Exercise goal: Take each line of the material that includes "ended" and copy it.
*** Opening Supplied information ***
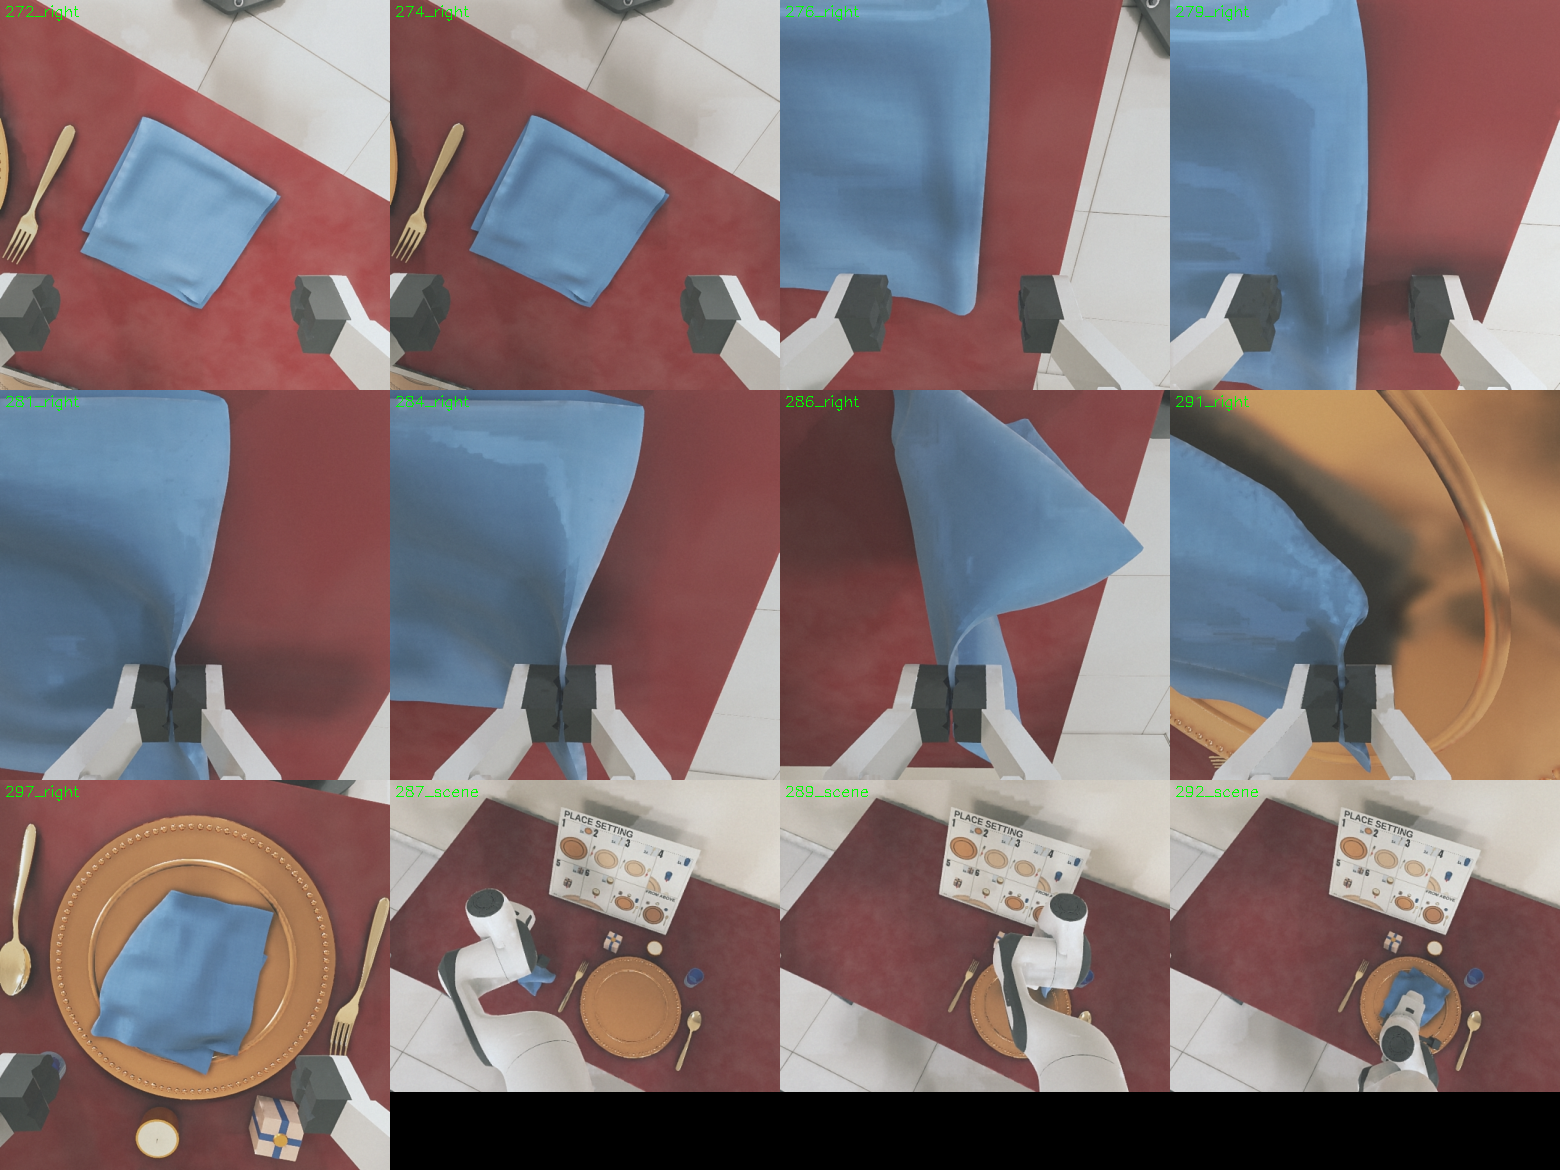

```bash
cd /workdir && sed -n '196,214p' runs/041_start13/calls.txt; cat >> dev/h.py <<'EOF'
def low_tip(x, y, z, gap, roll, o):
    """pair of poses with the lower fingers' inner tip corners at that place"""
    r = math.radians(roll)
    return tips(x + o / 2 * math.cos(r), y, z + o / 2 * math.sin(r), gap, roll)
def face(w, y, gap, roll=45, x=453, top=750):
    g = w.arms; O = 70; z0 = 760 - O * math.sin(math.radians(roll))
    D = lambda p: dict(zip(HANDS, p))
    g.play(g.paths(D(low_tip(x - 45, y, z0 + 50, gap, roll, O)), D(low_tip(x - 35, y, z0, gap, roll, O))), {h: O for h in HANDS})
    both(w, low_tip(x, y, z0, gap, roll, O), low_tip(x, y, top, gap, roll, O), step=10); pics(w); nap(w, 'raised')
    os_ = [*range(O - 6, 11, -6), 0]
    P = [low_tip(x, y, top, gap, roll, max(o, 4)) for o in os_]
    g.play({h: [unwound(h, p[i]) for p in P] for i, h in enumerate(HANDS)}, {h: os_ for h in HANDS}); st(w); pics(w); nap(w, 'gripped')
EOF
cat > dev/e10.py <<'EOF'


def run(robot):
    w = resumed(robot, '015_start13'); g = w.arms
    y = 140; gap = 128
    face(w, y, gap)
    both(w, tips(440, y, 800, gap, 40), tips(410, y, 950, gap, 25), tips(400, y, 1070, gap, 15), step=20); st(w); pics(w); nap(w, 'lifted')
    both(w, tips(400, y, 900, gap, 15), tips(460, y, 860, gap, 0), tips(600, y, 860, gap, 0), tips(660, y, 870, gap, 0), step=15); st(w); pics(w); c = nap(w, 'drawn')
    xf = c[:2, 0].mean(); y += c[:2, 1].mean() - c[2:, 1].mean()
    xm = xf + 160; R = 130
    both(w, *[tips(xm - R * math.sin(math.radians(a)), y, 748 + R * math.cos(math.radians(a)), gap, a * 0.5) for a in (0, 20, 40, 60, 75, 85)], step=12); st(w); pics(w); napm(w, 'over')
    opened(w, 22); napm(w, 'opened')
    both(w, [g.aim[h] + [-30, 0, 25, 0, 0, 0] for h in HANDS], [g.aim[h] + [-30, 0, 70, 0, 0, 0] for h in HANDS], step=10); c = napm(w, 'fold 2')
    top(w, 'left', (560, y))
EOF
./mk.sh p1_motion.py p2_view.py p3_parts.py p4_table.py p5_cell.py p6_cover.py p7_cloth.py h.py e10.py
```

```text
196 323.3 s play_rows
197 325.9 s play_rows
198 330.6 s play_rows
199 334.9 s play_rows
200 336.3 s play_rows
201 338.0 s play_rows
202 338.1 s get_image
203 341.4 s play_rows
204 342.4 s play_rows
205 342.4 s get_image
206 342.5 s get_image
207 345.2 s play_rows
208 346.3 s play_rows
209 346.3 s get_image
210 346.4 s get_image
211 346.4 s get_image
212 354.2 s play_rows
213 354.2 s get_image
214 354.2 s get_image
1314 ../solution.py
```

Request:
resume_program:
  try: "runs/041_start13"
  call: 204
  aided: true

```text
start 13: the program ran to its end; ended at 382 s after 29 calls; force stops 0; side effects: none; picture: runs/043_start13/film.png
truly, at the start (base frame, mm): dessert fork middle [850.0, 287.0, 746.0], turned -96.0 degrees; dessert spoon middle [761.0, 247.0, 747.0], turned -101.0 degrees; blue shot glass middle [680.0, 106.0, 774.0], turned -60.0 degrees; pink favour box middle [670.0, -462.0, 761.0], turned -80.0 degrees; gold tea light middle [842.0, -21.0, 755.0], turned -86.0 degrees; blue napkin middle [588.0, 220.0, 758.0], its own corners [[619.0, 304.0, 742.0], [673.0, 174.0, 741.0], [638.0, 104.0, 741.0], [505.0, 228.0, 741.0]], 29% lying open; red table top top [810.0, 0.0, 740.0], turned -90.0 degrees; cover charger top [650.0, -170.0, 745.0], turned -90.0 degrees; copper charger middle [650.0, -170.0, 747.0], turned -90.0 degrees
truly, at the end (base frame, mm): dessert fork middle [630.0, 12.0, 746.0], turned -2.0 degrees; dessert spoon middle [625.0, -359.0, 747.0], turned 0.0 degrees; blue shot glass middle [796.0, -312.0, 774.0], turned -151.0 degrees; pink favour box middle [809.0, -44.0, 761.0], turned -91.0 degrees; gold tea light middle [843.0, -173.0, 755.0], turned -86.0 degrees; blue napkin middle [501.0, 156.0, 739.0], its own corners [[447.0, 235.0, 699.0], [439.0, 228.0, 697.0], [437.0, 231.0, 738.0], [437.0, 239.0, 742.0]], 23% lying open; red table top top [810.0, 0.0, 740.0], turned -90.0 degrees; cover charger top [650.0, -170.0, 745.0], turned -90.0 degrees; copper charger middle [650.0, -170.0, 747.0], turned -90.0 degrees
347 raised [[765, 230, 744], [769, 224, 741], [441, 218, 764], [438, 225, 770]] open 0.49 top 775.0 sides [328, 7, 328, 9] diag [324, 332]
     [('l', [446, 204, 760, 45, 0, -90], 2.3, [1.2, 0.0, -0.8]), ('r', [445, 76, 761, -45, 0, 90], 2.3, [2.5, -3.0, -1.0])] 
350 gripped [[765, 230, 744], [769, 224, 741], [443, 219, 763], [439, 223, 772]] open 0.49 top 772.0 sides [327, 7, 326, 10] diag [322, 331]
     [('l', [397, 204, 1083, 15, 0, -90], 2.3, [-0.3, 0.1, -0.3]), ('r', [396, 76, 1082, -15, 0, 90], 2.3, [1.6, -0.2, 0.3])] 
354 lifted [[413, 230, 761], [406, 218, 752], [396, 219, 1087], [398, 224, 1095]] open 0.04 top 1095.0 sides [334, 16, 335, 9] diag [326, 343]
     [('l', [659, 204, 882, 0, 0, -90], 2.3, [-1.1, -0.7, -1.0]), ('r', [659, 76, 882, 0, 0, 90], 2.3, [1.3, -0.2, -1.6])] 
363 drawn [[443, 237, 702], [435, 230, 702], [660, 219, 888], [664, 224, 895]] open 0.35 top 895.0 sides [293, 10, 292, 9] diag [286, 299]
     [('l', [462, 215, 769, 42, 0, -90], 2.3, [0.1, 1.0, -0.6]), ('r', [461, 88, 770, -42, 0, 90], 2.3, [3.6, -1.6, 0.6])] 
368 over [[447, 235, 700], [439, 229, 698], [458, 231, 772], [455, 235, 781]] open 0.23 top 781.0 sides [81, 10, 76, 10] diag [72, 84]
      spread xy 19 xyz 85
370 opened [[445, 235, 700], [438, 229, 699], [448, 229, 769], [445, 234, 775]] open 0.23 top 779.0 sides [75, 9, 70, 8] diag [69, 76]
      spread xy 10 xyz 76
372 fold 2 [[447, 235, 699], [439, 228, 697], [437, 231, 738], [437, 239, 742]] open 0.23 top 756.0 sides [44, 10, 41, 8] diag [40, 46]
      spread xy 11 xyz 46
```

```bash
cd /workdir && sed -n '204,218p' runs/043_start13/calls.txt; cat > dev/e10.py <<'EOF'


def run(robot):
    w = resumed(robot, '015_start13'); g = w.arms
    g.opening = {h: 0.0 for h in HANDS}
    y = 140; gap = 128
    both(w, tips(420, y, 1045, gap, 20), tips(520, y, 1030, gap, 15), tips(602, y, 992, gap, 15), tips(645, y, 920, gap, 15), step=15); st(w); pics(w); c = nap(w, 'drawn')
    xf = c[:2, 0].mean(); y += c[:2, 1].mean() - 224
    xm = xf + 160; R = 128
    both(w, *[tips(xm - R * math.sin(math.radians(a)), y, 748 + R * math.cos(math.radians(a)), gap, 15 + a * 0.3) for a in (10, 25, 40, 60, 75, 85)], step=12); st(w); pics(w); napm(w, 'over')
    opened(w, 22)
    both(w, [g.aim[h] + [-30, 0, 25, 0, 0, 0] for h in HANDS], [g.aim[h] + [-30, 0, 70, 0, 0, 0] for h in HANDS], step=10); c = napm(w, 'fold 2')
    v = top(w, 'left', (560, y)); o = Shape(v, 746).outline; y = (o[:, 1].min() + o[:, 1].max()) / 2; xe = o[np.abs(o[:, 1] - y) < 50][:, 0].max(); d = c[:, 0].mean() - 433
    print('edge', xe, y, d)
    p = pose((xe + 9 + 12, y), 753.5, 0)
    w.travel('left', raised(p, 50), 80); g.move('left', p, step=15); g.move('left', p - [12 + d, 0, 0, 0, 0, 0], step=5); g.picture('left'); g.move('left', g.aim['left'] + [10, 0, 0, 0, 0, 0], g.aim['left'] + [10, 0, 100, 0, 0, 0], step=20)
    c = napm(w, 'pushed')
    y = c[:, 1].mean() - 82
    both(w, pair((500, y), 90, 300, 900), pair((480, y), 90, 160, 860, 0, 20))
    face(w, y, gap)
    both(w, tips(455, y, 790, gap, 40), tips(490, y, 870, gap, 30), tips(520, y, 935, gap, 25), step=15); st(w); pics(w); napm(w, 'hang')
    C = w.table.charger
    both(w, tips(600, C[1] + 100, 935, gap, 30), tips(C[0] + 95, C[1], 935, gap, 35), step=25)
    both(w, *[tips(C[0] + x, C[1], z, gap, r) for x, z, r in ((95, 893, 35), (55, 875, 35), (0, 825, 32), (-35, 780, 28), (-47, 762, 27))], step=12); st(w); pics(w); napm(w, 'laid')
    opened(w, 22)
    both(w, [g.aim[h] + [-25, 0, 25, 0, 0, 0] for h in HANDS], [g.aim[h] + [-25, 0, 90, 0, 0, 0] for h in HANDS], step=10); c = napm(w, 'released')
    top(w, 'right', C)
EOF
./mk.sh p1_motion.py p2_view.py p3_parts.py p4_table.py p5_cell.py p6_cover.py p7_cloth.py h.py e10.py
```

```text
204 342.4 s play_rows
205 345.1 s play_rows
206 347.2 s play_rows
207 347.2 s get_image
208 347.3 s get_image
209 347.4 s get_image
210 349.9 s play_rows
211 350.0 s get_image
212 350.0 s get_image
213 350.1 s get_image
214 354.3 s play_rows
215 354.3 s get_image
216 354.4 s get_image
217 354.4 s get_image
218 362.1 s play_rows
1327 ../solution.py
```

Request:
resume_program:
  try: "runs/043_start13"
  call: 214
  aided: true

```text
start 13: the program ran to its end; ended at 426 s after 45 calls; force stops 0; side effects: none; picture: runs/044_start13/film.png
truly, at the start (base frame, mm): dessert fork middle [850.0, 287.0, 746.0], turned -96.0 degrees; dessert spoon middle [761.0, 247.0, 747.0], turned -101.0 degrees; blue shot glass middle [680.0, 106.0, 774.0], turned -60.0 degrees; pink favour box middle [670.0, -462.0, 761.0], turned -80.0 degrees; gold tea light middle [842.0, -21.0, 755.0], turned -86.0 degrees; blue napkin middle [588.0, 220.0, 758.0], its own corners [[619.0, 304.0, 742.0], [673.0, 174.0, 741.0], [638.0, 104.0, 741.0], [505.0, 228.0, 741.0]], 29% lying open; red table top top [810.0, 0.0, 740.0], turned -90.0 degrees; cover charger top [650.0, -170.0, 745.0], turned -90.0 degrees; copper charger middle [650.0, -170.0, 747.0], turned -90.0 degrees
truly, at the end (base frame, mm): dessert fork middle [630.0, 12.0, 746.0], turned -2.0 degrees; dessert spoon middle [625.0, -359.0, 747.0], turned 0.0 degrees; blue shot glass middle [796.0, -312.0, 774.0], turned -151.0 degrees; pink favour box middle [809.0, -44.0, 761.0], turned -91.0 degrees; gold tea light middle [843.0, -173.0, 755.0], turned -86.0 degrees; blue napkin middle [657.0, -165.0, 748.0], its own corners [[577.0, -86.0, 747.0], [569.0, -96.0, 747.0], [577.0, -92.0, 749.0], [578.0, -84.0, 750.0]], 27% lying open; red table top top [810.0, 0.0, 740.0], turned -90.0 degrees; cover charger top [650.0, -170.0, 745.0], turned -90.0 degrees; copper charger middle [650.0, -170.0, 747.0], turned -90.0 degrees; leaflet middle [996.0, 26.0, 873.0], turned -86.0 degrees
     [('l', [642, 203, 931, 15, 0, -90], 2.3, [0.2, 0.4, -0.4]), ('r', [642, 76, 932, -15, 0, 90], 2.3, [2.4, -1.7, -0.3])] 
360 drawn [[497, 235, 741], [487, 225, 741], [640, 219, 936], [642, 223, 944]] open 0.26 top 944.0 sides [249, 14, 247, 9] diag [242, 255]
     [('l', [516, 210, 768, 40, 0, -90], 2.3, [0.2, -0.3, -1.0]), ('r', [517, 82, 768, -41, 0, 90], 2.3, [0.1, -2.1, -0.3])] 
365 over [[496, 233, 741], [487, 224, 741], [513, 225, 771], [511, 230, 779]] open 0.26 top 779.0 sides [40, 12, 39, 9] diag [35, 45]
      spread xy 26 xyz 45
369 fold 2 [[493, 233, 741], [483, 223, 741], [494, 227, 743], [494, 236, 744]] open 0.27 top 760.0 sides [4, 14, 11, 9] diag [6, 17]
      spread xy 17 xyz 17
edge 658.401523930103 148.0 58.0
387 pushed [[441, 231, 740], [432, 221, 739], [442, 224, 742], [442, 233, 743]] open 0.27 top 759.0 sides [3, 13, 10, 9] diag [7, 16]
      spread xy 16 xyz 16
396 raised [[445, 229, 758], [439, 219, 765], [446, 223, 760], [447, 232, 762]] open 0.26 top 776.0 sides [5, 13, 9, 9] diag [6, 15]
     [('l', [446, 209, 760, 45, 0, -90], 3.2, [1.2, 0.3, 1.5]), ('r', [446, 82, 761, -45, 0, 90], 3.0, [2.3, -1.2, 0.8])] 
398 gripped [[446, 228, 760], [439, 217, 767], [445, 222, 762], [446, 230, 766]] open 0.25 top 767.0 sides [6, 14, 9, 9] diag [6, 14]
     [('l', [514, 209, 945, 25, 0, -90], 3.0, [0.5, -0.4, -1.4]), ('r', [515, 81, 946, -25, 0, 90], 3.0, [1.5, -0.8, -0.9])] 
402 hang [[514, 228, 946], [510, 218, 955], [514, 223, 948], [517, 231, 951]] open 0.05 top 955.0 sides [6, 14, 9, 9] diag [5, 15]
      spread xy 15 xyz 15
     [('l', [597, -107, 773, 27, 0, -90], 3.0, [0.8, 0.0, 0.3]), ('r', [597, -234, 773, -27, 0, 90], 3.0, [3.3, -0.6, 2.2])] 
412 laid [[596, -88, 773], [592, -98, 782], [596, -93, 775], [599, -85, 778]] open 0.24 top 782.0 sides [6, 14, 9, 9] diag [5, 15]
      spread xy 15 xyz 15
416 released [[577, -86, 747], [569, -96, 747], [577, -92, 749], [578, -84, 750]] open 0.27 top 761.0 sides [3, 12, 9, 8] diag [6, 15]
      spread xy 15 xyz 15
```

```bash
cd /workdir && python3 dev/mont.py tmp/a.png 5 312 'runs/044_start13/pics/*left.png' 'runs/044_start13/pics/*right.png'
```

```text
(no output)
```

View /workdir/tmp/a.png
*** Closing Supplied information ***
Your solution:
start 13: the program ran to its end; ended at 382 s after 29 calls; force stops 0; side effects: none; picture: runs/043_start13/film.png
start 13: the program ran to its end; ended at 426 s after 45 calls; force stops 0; side effects: none; picture: runs/044_start13/film.png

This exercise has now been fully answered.